To Buy or Not to Buy – That is the Question
Based on economic research, experts believe that the price of houses will increase by only around half the inflation rate over the next five years.
But how would buying a property with 100% equity compare to buying with a 100% mortgage bond, as opposed to renting the same property at a market dependent rental price?
In other words, which of these investment options would save you the most money or yield the greatest return on investment (ROI).
Buy, Borrow or Rent
Home equity is calculated by subtracting the mortgage balance you still owe on your house from the market value of the house, which, according to economists, will increase or appreciate over time. Therefore, in a hypothetical situation where you have 100% equity in your home, you would own the property in full, after paying for it out of your own pocket.
On the other hand, if you don’t have access to this calibre of ready money – as is the case with most of us – you could take out a mortgage bond, which is essentially a loan to finance the purchase of your home. How this works is your new home serves as collateral, so the bank can repossess it, sell it and keep the cash, if you don’t pay back the loan, with interest of course.
Subsequently, in a situation where you take out a 100% mortgage bond, you would receive a loan amount equivalent to the market value of the home you want, then you would purchase it with this. Thereafter, you would pay back the loan via monthly mortgage payments, at a variable interest rate.
Weighed and Found Wanting
Financial analysis shows that if you were to buy property with 100% equity and sell after 5 years, not only would you be getting a roof over your head, but it would also likely yield a significant cash flow for you. This makes sense, considering how property has been known to appreciate over time.
In contrast to this positive outcome, estimates show that buying a property with a 100% mortgage bond would likely result in an excessive outflow of cash from your precious piggybank. This too seems realistic, as you would have to repay the loan with interest.
From the perspective of economics, taking out a mortgage bond for the purpose of owning a property after 20 years of mortgage payments, would probably result in you losing more money, than if you were to simply rent.
The House Key to Motivation
Your motivation for wanting to buy rather than rent may be that you don’t want to inadvertently make the landlord rich or ‘assist’ them in paying off their bond, thereby helping them become a proud homeowner, while you remain a ‘property-less’ renter.
Then again, from an economic stance, buying property with the help of a mortgage bond would mean you are making your bank even richer, out of your own rapidly emptying pocket.
So, overall what sort of returns can you reasonably expect from each of these investments? Simply put, a rand received today is worth more than a rand received in 5 years’ time.

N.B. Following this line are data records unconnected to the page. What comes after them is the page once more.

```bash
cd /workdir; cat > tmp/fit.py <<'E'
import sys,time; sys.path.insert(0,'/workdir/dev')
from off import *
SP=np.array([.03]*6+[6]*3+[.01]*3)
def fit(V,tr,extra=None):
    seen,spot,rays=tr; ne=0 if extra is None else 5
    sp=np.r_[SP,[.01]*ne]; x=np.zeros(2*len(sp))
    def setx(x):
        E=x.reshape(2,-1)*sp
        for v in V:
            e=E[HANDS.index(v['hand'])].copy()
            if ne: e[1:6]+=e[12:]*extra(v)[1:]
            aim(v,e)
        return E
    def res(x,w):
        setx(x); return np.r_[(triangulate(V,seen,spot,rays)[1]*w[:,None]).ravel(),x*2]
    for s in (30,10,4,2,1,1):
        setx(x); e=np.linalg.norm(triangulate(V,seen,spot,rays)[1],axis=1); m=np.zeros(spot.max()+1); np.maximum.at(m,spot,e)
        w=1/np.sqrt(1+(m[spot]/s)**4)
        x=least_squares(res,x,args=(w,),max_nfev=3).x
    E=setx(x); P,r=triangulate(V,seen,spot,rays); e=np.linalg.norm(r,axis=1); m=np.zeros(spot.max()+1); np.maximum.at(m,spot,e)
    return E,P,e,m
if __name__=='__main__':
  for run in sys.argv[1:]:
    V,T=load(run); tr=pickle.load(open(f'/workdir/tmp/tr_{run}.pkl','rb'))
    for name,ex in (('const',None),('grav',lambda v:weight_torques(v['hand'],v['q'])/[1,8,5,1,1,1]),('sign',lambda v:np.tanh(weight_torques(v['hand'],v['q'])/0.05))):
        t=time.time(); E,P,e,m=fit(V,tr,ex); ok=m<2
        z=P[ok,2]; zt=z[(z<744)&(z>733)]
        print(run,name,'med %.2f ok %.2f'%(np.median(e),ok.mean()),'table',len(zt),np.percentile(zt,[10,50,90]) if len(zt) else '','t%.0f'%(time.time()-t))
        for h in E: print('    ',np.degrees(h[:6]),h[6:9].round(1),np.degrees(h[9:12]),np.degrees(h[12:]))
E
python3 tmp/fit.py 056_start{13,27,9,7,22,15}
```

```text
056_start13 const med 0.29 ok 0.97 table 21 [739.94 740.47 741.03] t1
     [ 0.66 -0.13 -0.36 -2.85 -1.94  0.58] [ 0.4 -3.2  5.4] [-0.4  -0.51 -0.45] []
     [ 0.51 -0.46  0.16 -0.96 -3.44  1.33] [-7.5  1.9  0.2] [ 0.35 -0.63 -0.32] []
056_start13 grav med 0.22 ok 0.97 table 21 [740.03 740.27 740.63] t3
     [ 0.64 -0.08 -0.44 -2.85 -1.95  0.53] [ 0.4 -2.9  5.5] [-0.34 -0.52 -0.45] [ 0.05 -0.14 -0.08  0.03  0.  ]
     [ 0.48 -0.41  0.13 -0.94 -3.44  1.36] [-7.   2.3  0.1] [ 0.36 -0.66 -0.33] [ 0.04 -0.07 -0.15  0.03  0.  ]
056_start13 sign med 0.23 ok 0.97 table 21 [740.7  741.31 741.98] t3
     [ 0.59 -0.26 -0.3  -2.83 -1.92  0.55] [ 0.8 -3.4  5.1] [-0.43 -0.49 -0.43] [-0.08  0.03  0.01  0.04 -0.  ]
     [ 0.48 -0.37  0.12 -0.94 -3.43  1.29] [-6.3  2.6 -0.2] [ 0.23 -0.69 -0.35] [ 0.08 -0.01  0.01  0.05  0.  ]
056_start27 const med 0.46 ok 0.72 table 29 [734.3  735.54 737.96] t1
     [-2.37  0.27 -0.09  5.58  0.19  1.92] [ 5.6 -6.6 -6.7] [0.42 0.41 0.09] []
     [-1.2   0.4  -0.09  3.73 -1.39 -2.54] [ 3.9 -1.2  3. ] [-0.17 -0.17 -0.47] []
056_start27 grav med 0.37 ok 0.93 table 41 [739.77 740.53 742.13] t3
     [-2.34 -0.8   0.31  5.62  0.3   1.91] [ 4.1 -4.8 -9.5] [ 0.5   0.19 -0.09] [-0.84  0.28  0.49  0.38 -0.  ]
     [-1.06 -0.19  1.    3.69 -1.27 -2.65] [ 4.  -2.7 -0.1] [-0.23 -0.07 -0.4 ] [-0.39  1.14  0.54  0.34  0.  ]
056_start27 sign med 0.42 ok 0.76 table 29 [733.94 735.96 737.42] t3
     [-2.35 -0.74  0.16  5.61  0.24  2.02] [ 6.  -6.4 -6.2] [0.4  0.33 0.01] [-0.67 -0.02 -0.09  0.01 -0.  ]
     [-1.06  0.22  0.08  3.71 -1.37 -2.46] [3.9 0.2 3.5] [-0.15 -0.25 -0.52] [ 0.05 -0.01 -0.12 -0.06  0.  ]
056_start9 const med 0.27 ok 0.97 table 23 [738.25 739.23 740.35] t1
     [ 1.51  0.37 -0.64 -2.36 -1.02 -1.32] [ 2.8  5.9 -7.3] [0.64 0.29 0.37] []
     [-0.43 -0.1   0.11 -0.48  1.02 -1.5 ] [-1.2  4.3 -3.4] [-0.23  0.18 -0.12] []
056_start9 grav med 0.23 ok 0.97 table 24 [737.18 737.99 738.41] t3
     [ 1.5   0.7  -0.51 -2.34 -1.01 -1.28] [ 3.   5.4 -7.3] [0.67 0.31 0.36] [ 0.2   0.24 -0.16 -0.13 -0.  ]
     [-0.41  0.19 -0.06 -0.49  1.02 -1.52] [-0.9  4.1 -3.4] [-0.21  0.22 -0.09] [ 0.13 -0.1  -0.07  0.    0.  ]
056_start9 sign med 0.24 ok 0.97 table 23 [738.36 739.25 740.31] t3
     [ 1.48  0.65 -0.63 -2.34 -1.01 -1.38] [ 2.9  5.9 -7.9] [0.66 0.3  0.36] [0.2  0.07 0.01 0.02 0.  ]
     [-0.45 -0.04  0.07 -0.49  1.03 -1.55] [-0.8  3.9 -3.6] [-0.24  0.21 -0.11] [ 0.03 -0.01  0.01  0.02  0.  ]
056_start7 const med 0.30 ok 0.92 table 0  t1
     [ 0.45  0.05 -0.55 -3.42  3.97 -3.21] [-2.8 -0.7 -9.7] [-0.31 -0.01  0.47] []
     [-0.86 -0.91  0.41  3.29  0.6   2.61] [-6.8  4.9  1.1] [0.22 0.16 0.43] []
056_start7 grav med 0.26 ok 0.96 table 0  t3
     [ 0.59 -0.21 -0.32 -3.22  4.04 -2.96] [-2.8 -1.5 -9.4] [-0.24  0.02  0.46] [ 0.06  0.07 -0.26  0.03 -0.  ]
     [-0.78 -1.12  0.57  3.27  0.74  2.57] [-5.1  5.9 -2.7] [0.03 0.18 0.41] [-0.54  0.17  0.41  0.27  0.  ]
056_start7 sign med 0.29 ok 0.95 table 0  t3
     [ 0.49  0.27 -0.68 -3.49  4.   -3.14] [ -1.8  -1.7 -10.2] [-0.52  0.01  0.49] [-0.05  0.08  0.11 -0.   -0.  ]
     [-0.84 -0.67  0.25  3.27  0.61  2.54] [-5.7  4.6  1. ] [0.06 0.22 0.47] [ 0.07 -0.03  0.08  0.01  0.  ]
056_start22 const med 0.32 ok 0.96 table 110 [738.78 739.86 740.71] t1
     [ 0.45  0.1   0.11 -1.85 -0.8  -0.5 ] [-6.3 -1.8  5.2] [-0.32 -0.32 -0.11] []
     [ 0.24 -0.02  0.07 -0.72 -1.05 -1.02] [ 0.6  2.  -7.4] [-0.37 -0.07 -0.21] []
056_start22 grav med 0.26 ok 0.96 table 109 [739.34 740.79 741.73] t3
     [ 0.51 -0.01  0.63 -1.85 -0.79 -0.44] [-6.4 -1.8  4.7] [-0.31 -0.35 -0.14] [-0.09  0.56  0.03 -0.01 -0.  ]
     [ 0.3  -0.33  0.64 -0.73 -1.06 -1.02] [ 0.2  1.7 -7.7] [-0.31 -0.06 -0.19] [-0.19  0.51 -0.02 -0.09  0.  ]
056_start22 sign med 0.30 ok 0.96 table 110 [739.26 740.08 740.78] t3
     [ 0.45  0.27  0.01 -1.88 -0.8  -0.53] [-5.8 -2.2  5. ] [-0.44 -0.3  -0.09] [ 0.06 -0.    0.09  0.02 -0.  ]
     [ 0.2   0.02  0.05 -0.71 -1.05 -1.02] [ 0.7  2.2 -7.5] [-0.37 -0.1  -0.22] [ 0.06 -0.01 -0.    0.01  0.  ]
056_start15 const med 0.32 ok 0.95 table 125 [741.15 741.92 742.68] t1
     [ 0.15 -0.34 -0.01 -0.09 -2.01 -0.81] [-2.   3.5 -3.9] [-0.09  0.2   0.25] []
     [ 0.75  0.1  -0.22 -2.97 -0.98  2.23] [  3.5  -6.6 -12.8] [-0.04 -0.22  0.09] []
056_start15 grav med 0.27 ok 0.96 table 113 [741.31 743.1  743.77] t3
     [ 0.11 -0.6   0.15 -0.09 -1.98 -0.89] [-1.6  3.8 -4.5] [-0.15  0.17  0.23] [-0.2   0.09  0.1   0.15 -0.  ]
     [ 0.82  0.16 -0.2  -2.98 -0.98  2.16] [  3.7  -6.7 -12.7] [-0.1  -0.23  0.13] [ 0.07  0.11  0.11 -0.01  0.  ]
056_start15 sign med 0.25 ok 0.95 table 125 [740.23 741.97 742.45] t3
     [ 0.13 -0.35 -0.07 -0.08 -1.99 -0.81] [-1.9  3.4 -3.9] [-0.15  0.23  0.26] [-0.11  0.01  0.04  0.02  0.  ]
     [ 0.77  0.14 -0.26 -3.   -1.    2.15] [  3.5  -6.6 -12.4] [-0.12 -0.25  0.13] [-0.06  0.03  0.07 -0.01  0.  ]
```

Truth is Stranger than Estimation
Clearly, there is little difference between renting and buying with 100% equity. However, once you begin to borrow, you are likely to make a greater loss.
However, considering how changeable the residential property cycle is, who’s to know if rent prices won’t suddenly shoot up over the years or, if your property won’t depreciate, leaving you as either an eternal tenant and penniless at that, or the owner of real estate of little worth. Conversely, perhaps your property will be worth a small fortune in the future, making all those years of mortgage instalments worthwhile.
In closing, one must remember this is a purely financial analysis. In reality, consumers don’t always make rational decisions, while some circumstances are simply beyond one’s control, and even economists can’t deny this.